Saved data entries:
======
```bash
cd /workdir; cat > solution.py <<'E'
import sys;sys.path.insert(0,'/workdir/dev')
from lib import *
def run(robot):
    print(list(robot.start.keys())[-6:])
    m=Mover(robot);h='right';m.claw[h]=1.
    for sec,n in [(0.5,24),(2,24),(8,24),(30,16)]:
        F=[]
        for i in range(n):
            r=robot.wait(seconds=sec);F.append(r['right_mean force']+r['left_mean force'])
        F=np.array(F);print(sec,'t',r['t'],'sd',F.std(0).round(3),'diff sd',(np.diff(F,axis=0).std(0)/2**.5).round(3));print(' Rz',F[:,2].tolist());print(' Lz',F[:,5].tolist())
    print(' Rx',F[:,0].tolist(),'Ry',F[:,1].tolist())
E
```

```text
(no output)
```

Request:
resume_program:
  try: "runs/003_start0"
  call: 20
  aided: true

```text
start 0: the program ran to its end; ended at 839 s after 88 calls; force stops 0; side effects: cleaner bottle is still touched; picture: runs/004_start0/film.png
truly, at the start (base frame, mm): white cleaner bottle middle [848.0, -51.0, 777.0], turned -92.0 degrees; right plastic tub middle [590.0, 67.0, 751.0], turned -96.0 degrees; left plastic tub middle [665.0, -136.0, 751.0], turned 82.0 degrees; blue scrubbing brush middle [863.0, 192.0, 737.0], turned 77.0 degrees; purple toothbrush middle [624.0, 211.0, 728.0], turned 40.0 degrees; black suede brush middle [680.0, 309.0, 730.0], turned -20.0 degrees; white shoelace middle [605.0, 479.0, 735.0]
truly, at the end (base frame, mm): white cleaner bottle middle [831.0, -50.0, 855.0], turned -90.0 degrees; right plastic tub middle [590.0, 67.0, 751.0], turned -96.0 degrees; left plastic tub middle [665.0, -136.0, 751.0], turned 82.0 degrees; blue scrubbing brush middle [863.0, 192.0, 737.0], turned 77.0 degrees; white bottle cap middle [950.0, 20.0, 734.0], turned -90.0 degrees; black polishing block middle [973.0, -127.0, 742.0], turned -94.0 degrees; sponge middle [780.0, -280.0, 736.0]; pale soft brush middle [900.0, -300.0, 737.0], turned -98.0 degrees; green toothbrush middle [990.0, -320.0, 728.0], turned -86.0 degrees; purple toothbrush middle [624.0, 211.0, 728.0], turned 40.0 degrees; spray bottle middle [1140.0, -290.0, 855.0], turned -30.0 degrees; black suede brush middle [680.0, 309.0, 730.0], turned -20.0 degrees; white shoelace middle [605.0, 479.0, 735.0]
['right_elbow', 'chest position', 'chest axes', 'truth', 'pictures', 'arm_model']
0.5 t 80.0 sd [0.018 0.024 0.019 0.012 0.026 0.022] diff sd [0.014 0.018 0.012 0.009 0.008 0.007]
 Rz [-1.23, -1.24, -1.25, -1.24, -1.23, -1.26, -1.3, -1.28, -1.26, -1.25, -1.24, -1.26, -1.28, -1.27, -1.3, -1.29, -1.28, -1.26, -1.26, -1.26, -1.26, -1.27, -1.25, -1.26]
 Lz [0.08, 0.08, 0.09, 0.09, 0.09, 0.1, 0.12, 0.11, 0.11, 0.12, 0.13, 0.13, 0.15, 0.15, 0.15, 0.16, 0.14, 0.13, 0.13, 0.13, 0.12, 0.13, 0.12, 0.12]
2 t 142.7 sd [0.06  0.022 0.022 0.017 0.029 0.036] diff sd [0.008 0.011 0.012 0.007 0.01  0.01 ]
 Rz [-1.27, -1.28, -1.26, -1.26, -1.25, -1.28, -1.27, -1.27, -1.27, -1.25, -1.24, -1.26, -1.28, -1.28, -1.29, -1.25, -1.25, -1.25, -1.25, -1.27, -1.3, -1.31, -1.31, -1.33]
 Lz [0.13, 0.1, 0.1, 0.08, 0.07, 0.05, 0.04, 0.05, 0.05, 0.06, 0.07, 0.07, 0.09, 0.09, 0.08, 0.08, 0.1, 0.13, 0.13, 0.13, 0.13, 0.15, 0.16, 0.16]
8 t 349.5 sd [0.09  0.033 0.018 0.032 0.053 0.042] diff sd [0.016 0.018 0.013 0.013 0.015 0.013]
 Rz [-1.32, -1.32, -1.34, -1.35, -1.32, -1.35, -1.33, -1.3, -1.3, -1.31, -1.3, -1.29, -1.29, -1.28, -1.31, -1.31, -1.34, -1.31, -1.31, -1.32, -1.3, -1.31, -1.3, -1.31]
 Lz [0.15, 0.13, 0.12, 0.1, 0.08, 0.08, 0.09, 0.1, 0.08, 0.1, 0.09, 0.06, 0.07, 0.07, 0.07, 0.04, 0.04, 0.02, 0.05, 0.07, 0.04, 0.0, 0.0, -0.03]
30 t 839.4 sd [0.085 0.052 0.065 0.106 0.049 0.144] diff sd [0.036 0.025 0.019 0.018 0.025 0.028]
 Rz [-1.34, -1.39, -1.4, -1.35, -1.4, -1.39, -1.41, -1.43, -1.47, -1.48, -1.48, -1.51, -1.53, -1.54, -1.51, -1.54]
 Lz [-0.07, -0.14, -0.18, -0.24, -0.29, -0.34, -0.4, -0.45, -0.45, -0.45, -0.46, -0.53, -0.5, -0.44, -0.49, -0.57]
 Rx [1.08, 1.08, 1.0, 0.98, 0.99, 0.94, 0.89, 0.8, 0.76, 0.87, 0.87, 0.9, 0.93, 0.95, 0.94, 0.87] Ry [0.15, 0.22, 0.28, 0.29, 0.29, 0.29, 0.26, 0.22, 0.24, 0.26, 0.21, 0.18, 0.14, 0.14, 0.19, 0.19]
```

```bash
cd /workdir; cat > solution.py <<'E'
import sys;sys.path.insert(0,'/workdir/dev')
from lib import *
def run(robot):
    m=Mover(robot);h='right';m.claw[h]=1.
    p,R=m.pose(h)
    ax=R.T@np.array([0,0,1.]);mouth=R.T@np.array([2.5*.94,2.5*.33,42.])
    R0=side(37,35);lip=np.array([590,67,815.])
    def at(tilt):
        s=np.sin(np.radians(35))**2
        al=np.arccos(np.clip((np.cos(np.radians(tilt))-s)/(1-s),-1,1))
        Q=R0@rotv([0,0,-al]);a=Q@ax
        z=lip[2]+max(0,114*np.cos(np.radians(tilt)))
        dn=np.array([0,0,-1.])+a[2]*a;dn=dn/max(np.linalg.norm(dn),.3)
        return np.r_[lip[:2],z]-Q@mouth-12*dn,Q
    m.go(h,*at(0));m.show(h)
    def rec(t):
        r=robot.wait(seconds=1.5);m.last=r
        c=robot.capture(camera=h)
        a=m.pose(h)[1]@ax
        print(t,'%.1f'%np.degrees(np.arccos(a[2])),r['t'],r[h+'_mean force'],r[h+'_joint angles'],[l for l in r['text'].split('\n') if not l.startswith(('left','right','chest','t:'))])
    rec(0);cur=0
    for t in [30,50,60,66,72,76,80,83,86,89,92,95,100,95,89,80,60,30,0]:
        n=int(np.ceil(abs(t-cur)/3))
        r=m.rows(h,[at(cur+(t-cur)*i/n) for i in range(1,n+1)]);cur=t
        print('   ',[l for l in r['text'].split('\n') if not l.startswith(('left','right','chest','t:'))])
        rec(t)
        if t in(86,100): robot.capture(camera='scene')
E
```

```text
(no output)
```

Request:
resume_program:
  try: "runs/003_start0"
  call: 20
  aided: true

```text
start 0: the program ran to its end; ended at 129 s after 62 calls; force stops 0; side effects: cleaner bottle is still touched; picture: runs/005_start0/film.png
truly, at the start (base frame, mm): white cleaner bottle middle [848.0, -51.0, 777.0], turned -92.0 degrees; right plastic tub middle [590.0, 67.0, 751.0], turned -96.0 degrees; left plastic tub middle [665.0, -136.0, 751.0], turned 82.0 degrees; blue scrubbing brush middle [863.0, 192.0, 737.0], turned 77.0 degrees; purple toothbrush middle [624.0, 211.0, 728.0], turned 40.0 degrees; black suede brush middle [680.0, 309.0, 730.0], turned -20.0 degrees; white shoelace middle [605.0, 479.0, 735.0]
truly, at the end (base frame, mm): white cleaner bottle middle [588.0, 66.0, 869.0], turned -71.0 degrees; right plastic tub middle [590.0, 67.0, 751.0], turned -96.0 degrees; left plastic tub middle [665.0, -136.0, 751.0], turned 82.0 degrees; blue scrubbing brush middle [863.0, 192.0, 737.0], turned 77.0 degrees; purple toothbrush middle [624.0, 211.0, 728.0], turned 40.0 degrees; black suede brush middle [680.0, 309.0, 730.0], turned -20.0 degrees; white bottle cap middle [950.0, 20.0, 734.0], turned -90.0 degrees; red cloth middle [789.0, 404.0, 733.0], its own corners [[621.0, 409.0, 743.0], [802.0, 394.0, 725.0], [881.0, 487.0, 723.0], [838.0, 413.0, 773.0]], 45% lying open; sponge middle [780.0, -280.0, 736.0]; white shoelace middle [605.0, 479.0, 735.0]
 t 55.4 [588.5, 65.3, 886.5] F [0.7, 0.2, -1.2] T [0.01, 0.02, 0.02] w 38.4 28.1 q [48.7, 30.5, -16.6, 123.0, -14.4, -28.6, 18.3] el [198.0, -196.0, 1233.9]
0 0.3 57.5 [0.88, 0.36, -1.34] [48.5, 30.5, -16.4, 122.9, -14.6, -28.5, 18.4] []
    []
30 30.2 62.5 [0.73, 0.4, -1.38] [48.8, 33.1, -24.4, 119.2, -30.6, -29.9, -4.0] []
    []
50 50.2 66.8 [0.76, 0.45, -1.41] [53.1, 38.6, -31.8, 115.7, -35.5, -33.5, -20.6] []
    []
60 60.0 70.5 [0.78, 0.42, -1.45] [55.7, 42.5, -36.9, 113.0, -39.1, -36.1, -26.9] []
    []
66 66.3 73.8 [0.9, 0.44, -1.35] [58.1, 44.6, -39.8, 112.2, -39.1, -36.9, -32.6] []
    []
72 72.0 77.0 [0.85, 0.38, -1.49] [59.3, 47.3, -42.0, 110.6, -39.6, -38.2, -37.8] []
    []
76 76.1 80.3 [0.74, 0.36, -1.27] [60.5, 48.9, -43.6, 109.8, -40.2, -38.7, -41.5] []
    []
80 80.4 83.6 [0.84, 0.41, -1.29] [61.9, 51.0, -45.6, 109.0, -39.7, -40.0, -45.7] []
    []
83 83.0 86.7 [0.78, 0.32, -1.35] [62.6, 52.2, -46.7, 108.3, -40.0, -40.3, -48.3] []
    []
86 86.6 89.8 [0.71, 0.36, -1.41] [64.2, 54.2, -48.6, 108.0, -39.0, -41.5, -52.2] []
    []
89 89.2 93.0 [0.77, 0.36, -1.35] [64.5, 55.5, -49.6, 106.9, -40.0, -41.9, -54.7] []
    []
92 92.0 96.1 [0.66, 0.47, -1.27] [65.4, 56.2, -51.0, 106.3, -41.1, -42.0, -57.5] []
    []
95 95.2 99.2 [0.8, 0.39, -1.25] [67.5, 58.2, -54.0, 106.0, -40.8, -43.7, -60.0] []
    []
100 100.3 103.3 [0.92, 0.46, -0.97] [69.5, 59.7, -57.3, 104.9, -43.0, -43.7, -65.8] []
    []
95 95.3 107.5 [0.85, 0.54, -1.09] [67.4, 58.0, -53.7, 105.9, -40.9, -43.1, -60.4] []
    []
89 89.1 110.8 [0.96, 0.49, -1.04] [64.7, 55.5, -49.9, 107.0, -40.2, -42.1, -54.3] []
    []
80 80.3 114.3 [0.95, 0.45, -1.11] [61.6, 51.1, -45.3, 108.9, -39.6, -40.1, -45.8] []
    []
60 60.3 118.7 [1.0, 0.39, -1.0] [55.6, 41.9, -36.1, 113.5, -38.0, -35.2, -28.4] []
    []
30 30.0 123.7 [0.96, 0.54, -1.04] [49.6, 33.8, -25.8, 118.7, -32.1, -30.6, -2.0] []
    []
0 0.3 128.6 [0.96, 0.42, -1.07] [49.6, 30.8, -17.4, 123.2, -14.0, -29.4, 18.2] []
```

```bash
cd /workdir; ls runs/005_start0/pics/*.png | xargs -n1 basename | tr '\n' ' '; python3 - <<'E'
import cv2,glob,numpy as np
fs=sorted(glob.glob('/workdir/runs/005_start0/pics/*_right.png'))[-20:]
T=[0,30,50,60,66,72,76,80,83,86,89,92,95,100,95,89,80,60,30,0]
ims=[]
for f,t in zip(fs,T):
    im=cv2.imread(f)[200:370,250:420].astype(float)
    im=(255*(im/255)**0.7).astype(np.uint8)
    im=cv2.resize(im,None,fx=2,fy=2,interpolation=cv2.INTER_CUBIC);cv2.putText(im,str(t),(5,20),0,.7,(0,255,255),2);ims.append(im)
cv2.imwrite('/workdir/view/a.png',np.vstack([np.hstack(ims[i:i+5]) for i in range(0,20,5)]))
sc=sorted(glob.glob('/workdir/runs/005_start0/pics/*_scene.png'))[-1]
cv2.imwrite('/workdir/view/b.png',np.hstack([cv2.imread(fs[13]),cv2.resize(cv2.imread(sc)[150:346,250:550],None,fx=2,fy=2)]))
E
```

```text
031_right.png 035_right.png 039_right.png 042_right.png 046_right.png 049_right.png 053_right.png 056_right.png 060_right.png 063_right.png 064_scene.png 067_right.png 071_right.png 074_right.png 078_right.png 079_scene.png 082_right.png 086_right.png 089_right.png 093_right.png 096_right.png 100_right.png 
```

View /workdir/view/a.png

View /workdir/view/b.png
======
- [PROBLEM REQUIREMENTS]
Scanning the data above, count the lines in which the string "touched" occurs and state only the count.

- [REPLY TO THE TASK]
2